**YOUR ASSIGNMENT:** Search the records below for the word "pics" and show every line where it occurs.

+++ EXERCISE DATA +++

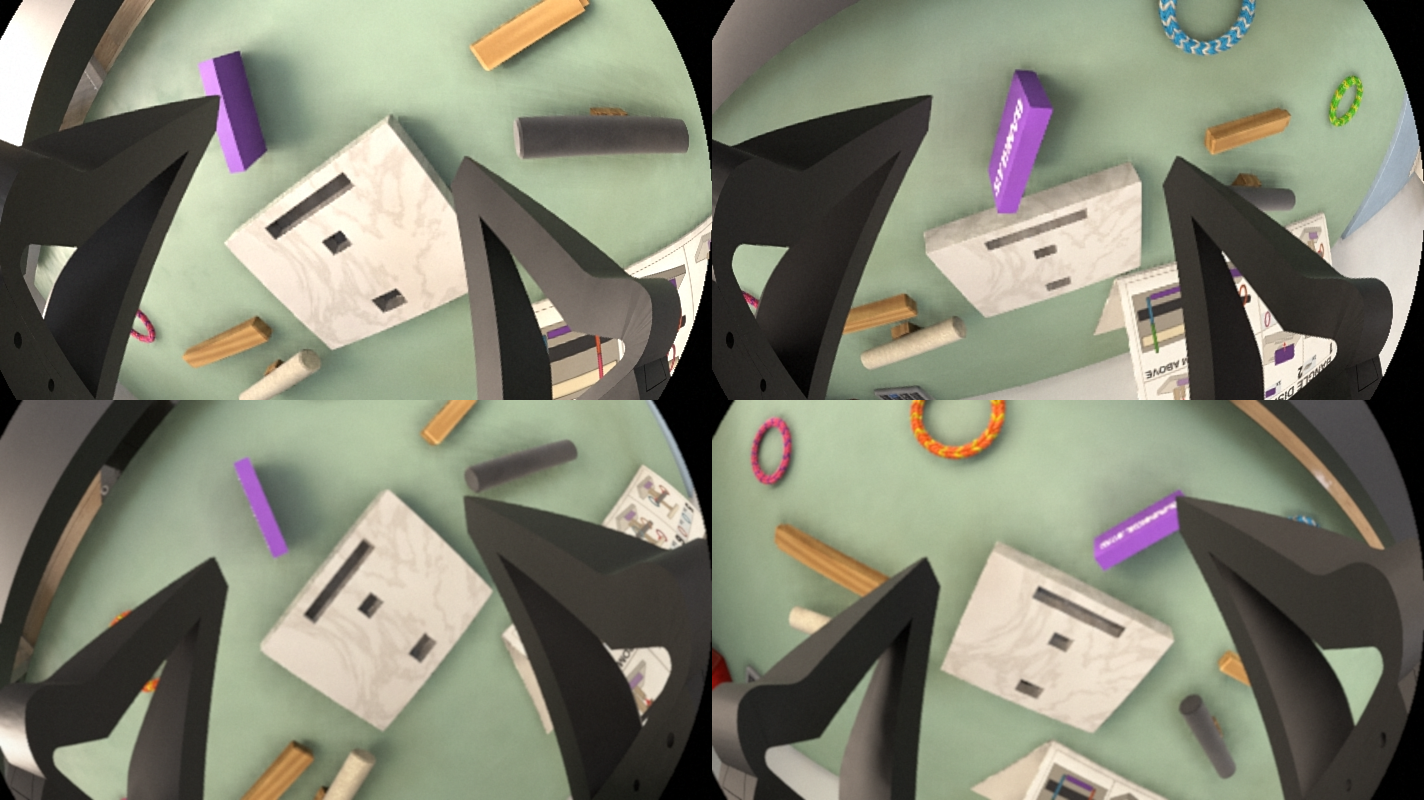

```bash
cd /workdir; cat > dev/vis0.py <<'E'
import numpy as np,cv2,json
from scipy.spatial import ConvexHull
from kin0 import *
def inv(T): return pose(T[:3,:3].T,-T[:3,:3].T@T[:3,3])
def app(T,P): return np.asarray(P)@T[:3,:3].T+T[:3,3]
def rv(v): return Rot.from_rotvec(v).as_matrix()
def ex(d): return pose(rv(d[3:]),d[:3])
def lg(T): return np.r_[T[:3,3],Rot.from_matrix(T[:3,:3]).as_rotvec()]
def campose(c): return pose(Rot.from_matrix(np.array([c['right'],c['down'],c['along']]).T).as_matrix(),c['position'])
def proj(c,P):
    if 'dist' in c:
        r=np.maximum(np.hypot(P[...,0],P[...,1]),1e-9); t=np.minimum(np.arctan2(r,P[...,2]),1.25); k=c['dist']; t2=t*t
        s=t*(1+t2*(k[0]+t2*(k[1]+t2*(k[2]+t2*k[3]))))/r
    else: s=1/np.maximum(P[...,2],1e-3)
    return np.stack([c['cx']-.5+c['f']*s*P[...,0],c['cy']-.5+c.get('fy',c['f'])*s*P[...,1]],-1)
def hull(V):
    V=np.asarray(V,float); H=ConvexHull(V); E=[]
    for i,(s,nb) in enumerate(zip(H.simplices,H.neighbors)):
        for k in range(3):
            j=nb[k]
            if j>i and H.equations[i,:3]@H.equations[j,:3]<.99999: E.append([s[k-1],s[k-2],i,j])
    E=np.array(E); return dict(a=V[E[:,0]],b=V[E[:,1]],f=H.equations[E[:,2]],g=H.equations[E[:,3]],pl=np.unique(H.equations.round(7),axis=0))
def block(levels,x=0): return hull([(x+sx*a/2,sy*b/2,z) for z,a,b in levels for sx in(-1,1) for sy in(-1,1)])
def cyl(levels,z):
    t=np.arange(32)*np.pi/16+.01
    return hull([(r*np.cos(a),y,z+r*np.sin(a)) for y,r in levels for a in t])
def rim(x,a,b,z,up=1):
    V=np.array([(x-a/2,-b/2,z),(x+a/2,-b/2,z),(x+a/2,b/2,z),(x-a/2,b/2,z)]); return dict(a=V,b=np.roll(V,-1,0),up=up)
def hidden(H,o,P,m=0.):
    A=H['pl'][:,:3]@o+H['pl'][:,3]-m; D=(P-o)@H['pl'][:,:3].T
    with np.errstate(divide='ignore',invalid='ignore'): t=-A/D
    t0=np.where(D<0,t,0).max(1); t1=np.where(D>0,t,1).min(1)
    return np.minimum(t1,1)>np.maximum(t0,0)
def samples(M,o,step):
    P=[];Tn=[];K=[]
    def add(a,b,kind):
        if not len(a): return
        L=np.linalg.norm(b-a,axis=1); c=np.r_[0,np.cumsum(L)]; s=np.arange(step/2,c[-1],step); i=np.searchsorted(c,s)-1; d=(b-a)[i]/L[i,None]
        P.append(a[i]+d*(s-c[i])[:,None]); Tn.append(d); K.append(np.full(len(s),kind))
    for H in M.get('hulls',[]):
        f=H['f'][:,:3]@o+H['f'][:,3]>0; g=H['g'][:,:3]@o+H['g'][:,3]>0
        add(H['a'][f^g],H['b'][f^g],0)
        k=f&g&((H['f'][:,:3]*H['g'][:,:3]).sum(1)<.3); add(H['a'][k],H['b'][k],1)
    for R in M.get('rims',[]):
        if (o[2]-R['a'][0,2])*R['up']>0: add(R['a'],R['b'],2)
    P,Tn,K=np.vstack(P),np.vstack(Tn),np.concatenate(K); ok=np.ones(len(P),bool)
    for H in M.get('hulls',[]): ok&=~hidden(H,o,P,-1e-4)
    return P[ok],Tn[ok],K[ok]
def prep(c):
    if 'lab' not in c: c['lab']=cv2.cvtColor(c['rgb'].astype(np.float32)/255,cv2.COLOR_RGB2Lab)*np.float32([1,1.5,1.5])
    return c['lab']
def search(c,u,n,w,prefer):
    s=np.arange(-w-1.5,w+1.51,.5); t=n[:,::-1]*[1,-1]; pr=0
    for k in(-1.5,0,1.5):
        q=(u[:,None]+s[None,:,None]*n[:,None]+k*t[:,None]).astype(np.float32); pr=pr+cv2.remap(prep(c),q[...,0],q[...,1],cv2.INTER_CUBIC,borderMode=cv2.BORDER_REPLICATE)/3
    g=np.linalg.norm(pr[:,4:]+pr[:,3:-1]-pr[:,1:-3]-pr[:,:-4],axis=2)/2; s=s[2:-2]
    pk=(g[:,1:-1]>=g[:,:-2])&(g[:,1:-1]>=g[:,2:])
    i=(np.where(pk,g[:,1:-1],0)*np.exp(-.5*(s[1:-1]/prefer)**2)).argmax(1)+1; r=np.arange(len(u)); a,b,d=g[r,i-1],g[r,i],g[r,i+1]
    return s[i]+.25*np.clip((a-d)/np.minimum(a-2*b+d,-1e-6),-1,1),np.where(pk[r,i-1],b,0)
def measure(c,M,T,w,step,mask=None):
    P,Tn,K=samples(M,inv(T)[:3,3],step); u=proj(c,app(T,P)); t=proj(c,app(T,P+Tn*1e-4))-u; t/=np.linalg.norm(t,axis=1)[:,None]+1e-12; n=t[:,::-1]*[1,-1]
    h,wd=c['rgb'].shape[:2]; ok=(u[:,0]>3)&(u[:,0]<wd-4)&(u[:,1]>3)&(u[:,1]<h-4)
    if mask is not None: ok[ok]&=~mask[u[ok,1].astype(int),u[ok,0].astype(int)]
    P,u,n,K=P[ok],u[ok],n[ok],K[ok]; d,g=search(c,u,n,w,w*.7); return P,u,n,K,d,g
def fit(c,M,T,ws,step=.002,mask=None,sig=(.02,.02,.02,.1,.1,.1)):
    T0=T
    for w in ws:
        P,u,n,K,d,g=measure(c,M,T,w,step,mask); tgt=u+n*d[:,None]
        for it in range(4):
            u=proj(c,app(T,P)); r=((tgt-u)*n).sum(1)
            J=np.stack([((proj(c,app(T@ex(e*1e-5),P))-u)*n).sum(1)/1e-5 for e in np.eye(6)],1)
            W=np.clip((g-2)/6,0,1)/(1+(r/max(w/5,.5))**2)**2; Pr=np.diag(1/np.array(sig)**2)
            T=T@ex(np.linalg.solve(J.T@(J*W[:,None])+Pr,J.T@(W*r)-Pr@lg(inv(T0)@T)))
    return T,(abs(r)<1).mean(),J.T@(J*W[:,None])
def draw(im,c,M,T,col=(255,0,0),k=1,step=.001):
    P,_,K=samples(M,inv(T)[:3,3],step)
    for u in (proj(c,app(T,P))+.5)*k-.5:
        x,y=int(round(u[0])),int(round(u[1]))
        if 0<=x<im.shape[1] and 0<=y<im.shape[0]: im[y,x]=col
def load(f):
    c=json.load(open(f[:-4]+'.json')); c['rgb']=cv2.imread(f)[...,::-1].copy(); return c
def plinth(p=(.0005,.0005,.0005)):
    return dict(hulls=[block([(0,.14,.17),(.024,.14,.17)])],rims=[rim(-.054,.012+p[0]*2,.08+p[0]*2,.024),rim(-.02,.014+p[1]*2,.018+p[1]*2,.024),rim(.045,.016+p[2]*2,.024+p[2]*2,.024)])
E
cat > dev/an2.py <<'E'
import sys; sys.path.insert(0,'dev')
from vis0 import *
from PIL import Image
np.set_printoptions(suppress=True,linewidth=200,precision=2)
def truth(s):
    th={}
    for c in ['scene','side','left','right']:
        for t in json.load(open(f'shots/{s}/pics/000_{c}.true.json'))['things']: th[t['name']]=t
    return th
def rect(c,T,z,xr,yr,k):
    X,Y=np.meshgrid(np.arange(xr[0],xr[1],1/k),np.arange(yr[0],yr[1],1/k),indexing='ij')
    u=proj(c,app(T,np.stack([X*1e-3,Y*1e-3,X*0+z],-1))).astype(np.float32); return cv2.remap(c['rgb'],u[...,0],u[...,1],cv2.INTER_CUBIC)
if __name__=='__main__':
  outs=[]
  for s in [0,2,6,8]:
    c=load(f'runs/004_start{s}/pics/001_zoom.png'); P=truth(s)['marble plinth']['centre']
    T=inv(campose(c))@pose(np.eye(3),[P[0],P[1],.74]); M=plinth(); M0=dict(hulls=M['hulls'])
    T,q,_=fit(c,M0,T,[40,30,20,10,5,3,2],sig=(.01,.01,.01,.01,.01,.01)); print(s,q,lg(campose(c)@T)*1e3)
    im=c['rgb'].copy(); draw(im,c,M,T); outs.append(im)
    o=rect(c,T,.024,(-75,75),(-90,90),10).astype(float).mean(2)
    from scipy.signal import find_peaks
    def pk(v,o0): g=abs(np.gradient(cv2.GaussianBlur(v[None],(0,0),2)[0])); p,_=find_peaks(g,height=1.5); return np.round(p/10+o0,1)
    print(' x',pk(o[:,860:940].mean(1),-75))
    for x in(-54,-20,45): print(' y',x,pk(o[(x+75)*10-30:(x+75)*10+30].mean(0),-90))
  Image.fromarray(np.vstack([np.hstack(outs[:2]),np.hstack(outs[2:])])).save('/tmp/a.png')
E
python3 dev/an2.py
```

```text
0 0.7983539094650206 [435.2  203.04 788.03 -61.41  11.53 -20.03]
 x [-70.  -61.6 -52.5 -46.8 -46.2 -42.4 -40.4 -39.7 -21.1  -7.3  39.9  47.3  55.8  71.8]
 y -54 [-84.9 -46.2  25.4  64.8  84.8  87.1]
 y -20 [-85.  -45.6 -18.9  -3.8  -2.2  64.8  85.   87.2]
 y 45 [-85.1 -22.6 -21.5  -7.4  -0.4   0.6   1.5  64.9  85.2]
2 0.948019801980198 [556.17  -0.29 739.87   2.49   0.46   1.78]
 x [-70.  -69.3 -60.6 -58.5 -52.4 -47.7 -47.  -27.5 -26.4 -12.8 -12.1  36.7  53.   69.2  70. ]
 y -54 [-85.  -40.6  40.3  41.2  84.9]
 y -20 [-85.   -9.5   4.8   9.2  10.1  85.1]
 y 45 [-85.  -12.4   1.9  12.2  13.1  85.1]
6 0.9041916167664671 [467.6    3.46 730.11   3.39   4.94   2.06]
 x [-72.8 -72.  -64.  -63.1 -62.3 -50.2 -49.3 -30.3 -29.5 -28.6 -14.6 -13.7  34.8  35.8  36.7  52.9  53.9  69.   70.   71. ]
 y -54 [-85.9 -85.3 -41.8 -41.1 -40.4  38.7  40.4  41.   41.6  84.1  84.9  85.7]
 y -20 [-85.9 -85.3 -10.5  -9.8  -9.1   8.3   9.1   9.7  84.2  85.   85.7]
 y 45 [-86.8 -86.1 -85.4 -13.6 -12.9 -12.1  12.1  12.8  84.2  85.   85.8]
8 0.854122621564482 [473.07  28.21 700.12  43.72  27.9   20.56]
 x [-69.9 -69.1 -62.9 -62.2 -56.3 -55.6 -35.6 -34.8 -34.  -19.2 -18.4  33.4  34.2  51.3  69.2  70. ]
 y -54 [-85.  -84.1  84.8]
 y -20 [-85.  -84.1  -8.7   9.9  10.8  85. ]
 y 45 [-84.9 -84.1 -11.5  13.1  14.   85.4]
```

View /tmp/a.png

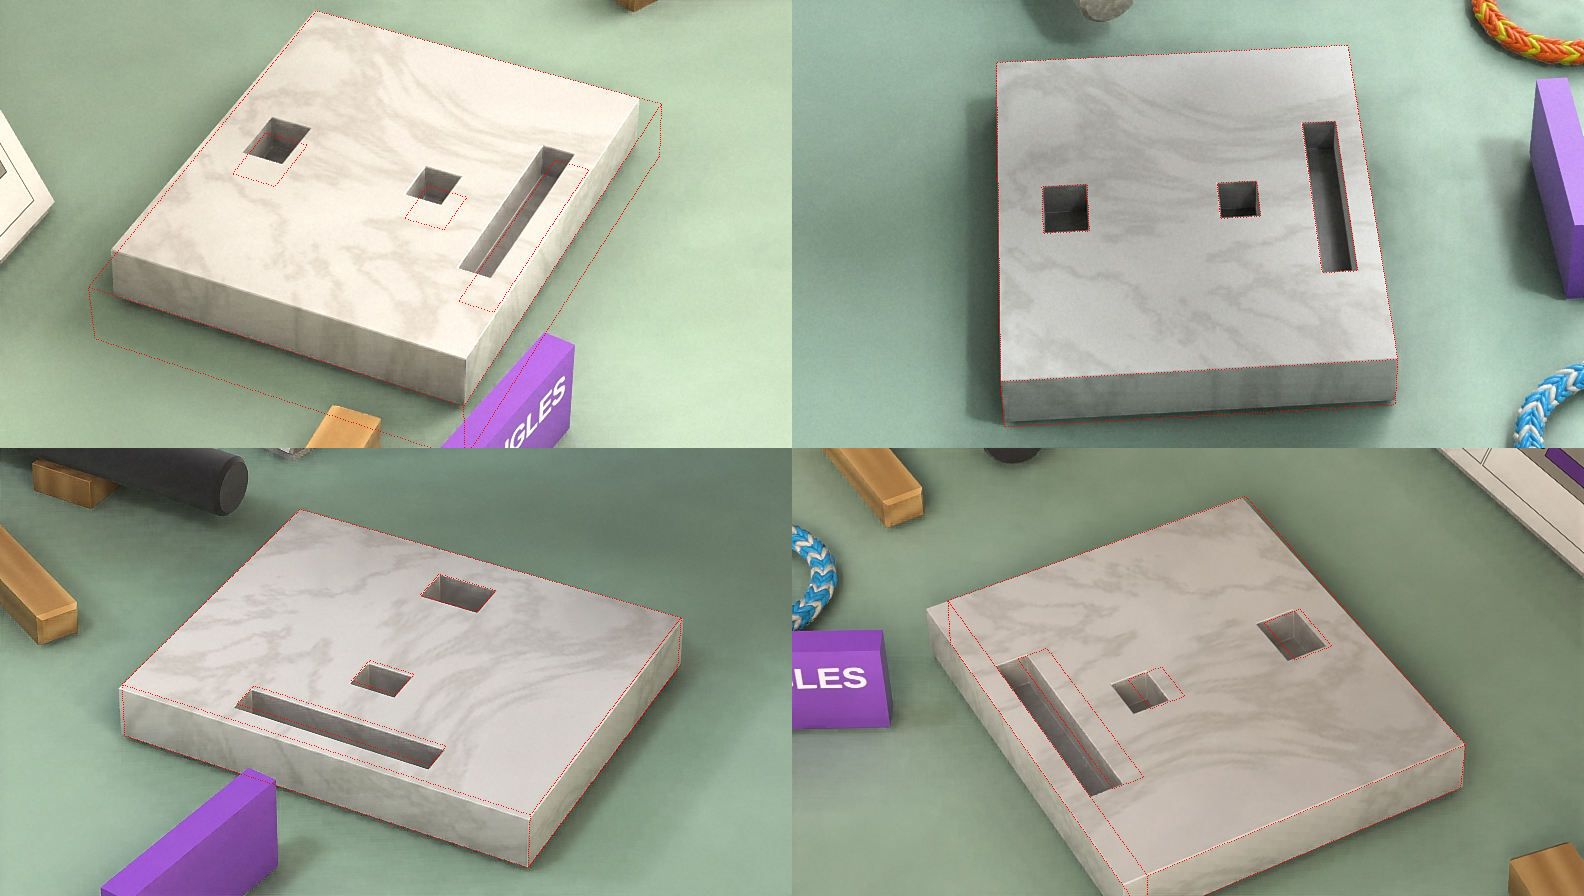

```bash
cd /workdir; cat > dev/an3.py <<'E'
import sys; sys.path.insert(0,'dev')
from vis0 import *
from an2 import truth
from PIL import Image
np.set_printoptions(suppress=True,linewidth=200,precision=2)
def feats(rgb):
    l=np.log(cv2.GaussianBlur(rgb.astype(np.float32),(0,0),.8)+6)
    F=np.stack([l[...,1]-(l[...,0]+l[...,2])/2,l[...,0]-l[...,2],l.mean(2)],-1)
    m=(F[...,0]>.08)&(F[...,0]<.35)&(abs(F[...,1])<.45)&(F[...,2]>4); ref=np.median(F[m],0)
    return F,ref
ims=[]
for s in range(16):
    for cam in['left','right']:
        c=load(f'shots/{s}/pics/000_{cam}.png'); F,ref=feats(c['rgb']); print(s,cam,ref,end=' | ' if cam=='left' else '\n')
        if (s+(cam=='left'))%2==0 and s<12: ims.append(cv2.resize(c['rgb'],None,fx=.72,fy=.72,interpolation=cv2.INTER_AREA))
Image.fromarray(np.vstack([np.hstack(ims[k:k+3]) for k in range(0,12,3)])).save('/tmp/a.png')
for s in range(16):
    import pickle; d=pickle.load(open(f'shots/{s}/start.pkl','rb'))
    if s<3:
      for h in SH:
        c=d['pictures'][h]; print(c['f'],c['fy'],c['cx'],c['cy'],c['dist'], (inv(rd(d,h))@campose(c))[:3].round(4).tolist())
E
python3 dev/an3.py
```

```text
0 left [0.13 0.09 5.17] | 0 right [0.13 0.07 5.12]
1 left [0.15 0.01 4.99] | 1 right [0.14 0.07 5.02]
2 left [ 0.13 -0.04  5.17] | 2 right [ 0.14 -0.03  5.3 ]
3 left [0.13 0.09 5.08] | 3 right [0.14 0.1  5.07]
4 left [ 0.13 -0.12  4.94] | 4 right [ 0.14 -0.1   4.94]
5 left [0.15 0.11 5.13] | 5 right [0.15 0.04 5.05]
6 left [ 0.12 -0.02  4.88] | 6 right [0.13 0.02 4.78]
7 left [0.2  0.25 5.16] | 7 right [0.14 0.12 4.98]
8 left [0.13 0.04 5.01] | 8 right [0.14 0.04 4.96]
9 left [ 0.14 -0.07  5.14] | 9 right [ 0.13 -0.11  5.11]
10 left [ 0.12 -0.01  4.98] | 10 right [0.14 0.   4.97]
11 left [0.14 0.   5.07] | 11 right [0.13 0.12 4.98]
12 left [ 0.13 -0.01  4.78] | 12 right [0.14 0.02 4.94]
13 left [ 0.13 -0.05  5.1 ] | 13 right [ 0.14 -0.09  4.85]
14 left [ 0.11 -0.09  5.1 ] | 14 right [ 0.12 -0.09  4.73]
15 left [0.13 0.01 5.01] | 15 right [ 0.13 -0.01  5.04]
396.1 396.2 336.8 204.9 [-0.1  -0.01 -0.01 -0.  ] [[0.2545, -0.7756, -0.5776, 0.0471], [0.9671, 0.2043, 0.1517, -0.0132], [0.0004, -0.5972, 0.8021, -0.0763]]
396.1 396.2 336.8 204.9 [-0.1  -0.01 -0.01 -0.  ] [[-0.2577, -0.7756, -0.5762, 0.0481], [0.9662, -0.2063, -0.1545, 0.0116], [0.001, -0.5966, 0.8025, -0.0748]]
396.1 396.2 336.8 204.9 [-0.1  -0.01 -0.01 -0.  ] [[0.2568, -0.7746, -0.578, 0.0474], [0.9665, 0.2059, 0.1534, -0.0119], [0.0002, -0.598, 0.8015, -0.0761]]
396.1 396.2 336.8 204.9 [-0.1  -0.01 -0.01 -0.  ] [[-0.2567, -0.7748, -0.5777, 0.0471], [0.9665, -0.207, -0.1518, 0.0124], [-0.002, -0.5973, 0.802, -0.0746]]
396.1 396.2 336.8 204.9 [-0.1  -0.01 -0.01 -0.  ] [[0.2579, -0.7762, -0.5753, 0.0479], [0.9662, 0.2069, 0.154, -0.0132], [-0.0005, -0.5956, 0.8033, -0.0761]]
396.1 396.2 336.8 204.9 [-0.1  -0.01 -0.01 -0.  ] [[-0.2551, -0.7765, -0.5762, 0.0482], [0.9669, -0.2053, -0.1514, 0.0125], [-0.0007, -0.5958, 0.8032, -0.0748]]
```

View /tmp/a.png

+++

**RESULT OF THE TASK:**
        for t in json.load(open(f'shots/{s}/pics/000_{c}.true.json'))['things']: th[t['name']]=t
    c=load(f'runs/004_start{s}/pics/001_zoom.png'); P=truth(s)['marble plinth']['centre']
        c=load(f'shots/{s}/pics/000_{cam}.png'); F,ref=feats(c['rgb']); print(s,cam,ref,end=' | ' if cam=='left' else '\n')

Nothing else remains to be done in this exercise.